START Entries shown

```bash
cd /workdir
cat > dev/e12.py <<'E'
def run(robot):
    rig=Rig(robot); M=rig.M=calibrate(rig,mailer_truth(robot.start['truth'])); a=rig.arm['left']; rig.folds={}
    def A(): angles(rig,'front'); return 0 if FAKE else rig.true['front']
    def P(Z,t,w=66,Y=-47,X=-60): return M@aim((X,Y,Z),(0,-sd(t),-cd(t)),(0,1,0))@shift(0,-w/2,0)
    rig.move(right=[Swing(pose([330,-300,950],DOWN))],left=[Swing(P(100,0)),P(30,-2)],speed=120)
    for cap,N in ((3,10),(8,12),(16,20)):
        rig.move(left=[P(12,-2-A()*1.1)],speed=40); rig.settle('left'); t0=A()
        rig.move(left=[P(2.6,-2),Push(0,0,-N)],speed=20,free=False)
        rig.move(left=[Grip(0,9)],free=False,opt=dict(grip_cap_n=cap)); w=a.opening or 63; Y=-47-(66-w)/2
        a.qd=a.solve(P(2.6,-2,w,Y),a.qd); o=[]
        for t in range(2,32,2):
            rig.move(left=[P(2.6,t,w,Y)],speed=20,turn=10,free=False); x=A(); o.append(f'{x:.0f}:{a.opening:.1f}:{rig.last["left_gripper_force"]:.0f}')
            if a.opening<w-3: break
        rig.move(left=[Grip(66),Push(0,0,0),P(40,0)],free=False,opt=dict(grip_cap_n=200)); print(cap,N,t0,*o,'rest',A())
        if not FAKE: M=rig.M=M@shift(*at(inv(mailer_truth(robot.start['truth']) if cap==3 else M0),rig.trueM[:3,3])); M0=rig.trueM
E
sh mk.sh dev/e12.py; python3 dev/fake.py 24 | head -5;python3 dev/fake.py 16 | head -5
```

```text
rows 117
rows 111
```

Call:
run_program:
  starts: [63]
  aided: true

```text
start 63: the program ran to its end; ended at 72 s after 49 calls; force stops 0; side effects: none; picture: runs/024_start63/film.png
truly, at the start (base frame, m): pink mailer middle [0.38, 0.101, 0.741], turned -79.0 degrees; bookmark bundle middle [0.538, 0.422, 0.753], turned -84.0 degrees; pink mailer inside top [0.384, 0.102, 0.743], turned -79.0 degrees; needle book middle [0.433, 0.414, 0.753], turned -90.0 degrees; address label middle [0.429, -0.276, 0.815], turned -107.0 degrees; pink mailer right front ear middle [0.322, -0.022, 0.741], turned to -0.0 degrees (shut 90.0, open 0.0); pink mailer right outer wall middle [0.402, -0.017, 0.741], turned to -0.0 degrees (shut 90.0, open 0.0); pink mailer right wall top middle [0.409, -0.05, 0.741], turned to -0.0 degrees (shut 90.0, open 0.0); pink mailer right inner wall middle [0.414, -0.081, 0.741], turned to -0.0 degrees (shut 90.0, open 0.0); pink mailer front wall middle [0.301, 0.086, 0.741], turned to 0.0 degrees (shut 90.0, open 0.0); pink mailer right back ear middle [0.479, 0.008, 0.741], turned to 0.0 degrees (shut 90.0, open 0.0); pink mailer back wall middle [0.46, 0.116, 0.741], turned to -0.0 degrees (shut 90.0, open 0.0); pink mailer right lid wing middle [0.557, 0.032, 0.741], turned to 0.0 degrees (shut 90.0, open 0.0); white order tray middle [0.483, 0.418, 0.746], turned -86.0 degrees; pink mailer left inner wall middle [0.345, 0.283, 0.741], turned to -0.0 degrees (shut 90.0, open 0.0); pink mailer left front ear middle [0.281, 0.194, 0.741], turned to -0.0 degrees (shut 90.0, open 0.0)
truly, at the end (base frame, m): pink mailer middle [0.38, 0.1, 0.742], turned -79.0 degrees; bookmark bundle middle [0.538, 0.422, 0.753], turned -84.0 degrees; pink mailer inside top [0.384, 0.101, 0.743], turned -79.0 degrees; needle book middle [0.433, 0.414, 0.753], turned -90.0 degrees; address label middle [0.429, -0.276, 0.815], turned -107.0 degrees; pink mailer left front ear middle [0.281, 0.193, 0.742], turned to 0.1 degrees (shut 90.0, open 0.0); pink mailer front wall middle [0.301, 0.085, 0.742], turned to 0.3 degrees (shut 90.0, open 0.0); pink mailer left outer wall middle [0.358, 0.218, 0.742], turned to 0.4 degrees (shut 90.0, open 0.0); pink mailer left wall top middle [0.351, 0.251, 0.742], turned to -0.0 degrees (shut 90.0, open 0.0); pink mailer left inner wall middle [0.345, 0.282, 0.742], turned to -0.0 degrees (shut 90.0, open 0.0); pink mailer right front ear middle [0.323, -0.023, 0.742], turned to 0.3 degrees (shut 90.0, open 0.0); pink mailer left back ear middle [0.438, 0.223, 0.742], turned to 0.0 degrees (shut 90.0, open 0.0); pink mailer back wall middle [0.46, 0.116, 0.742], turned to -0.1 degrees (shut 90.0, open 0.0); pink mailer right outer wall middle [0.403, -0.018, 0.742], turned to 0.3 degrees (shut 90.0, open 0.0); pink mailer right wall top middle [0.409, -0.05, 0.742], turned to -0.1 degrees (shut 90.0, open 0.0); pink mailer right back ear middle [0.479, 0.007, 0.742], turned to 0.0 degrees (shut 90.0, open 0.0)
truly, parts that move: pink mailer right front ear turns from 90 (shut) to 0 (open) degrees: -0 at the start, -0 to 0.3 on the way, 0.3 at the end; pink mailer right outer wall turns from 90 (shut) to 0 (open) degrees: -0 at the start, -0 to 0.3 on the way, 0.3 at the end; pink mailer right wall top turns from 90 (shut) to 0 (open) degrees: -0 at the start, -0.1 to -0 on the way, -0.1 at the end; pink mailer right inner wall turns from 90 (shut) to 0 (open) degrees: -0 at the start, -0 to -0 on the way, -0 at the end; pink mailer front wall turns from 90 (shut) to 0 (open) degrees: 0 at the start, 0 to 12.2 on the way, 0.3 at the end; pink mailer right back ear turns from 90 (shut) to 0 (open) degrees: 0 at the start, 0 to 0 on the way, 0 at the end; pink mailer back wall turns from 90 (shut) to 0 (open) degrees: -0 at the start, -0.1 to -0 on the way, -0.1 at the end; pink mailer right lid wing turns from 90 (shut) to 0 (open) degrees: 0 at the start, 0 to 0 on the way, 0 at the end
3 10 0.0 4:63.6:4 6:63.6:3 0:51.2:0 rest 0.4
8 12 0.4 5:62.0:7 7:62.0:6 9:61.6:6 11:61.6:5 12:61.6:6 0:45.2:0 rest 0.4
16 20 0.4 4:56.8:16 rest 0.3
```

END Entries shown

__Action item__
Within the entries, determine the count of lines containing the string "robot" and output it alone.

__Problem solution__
3